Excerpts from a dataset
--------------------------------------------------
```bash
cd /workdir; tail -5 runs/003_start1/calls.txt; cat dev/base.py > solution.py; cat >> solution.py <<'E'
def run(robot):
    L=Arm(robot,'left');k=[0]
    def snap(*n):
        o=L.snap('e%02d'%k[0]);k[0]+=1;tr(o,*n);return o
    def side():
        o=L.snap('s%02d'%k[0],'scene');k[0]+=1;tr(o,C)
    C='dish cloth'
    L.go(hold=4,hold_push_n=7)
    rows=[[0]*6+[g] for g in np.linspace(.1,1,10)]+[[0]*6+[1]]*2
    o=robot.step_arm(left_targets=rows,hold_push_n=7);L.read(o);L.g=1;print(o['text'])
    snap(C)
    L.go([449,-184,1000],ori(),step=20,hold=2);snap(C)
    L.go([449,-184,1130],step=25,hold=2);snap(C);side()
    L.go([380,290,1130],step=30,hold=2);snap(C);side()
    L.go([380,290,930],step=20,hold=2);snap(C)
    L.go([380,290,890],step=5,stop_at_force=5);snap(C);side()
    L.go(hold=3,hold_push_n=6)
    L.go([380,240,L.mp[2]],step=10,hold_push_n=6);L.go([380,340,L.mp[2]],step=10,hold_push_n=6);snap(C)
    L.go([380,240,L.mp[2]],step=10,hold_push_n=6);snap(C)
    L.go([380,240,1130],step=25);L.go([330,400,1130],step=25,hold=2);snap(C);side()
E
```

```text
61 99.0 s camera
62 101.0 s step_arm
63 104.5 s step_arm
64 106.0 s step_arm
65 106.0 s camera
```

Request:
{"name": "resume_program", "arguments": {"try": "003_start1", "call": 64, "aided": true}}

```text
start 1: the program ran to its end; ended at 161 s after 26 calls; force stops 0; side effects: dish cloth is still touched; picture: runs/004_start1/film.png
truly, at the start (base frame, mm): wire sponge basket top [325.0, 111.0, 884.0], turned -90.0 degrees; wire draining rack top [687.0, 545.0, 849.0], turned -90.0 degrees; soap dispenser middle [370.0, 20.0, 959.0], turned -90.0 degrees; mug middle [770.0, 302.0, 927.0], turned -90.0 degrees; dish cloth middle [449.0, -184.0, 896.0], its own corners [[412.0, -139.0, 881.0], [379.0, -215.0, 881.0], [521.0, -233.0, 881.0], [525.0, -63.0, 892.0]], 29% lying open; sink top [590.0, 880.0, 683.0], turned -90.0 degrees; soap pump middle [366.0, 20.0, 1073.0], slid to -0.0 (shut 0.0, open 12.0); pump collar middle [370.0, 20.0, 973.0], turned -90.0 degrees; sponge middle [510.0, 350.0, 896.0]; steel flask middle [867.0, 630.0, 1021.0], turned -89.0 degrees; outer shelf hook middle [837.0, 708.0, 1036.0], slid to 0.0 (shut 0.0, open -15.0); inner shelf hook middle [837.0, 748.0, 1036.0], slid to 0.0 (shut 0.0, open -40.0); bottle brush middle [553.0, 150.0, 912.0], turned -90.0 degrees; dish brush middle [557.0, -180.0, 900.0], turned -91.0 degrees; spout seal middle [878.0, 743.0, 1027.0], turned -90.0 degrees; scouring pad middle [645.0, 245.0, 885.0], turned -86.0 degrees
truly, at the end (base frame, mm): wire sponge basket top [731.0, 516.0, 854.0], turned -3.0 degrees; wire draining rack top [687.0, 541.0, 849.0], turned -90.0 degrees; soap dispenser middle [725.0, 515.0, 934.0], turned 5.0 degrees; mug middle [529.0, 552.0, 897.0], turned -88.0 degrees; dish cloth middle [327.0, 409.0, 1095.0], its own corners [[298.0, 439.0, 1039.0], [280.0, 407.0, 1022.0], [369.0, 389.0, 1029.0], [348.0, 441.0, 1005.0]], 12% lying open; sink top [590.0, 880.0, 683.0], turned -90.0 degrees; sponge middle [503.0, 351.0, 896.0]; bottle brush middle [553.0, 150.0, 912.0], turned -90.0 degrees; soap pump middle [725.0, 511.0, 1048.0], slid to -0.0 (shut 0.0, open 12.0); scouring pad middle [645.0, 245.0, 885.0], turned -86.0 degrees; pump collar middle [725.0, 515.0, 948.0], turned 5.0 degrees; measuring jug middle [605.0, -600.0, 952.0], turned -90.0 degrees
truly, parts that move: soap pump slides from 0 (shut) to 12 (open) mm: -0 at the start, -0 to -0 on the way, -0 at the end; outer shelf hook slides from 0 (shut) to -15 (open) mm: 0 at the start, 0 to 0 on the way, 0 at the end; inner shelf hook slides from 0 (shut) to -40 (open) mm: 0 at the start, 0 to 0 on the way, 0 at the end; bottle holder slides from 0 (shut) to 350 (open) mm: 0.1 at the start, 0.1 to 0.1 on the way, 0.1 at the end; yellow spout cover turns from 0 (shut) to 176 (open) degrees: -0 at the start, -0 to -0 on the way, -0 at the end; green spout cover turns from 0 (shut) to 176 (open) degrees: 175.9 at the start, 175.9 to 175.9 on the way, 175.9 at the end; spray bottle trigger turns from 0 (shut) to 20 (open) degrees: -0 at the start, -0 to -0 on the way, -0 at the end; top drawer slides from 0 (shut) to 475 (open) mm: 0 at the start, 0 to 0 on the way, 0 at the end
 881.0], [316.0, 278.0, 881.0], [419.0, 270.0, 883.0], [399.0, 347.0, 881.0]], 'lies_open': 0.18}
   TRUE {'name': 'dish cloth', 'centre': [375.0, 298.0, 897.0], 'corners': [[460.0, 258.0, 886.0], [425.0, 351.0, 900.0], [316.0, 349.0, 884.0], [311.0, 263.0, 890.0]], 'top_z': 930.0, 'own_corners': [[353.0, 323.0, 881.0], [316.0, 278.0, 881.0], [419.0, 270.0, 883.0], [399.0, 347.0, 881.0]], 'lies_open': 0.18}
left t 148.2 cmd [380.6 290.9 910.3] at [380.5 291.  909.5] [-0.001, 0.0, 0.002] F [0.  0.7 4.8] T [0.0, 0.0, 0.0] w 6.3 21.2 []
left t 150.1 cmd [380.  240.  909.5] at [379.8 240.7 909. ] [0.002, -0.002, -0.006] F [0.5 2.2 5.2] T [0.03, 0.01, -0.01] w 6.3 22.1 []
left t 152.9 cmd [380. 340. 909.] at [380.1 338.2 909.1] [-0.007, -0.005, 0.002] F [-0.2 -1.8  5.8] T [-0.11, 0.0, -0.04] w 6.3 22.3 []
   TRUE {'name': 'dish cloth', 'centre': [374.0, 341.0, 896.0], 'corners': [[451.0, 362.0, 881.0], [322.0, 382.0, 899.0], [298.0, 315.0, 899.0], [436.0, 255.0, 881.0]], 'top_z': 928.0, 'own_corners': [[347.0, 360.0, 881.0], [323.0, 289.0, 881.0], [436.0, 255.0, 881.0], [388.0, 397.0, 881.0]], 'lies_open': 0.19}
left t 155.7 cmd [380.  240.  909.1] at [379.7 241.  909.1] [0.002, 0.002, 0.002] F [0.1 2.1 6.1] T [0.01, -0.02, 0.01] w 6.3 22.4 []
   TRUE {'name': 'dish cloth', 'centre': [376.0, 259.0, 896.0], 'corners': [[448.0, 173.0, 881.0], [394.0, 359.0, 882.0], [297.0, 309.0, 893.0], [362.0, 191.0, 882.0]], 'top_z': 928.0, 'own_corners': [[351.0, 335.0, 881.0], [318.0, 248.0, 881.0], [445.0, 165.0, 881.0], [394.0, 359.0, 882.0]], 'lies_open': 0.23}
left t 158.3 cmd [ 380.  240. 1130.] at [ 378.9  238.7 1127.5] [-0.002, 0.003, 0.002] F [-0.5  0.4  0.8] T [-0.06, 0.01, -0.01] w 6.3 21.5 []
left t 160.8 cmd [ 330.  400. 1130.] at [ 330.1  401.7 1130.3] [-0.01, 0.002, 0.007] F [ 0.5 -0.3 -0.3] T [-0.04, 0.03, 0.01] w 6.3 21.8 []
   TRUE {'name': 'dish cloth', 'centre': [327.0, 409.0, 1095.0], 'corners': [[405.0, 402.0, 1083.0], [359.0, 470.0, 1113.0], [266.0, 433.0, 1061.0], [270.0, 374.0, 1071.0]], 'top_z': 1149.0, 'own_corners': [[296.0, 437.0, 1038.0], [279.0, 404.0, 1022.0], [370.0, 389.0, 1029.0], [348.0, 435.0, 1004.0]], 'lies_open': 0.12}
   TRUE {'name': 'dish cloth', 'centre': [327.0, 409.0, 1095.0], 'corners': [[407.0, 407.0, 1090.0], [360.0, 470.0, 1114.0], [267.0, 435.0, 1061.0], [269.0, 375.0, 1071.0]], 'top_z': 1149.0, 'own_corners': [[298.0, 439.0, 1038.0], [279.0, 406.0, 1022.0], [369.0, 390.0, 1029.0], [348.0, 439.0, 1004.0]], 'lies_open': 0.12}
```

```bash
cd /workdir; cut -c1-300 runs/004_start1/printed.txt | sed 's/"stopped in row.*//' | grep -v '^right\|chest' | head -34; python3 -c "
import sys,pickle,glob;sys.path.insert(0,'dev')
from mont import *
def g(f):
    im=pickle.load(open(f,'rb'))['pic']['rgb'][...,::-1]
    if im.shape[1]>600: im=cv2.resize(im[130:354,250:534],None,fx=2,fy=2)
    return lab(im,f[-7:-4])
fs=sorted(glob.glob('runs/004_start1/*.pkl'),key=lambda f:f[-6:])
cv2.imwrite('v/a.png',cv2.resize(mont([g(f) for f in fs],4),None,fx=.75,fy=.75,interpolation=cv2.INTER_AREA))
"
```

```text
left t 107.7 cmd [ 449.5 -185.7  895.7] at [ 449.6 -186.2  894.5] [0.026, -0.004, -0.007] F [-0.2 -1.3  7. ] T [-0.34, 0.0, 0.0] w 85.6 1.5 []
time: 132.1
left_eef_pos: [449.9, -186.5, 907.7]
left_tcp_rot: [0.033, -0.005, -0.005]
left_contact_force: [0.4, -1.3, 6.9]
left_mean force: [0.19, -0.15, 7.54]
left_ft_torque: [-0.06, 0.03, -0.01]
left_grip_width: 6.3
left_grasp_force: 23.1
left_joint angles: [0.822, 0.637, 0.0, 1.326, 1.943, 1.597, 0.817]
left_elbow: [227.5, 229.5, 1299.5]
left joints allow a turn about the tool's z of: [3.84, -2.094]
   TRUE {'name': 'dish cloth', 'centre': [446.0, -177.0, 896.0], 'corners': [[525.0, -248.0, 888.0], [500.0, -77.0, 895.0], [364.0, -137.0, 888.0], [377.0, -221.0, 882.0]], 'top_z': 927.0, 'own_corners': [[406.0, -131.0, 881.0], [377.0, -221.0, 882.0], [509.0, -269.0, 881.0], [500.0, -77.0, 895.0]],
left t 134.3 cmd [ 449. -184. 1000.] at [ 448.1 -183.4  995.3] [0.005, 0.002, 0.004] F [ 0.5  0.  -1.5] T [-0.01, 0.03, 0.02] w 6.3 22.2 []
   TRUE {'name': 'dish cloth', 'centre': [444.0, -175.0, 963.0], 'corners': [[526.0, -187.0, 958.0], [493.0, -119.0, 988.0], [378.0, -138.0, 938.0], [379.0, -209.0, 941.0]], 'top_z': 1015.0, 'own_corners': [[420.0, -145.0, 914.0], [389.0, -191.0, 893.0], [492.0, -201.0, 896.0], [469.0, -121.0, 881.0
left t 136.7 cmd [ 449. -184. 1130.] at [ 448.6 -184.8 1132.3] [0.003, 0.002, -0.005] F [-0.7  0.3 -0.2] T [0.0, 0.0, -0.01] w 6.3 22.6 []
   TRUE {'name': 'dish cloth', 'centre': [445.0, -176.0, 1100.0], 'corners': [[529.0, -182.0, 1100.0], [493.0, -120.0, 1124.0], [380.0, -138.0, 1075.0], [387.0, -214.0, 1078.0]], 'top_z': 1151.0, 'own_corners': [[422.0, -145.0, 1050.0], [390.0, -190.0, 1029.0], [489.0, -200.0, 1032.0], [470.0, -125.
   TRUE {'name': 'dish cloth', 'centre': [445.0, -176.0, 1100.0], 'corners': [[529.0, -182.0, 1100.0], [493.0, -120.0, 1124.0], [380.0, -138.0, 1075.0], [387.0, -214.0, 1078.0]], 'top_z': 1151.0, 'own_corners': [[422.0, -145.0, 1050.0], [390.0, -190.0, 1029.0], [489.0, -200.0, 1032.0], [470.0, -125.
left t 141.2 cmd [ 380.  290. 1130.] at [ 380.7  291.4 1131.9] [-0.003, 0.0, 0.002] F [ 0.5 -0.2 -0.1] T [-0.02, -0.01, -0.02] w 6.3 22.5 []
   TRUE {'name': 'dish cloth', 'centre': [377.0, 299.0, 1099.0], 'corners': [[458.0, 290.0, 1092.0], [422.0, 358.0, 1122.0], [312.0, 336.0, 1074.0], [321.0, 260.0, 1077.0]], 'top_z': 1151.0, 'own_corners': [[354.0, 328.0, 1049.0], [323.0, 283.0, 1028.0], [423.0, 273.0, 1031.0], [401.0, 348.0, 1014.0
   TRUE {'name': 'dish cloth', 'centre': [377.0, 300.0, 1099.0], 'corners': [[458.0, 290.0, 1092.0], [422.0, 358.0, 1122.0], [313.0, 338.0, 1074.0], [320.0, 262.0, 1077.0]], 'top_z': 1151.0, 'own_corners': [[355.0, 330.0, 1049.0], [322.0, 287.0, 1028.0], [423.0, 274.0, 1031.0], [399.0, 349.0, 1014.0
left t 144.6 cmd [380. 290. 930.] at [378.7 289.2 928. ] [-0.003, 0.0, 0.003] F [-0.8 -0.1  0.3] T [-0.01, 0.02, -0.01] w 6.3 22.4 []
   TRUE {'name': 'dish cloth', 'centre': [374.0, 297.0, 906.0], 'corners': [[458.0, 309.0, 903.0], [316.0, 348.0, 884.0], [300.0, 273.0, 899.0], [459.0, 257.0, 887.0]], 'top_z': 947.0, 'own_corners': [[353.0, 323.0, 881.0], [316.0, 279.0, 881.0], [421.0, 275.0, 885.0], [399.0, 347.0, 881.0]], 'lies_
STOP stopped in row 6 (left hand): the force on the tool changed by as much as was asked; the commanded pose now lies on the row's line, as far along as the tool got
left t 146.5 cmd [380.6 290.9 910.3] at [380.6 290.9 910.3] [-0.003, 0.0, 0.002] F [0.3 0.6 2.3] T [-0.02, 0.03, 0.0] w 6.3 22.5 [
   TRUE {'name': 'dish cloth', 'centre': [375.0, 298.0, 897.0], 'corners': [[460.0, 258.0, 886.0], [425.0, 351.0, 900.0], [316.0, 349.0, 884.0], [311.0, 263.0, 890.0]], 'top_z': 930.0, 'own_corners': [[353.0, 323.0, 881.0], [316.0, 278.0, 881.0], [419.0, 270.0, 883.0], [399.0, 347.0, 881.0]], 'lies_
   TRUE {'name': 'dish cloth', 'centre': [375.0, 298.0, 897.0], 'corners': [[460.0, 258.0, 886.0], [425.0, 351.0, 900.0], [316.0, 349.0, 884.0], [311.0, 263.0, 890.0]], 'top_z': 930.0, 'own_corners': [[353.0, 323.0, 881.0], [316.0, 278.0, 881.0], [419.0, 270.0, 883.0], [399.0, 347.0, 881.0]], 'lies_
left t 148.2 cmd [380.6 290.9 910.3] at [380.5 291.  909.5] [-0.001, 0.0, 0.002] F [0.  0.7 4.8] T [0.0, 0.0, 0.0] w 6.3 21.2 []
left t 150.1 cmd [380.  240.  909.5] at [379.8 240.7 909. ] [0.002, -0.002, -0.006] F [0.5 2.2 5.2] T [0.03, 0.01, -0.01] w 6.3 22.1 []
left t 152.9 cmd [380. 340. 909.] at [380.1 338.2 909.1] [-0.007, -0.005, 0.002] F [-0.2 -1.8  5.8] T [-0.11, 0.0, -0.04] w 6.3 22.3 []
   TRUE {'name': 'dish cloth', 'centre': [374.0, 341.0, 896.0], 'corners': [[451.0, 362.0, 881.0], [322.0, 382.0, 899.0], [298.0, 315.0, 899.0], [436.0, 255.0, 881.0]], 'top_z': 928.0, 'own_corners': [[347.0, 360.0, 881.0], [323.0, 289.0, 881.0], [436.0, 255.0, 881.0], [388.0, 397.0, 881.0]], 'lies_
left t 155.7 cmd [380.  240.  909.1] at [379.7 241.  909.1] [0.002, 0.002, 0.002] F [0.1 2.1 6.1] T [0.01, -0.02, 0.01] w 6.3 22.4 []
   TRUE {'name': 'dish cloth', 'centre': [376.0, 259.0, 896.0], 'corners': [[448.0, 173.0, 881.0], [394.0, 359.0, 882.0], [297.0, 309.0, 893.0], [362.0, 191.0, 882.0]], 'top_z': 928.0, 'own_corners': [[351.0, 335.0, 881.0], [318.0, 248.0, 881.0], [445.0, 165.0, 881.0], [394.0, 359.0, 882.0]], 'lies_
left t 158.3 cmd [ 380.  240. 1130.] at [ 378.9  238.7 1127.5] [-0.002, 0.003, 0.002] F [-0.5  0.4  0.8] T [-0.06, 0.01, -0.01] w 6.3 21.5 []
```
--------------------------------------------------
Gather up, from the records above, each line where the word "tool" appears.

left joints allow a turn about the tool's z of: [3.84, -2.094]
STOP stopped in row 6 (left hand): the force on the tool changed by as much as was asked; the commanded pose now lies on the row's line, as far along as the tool got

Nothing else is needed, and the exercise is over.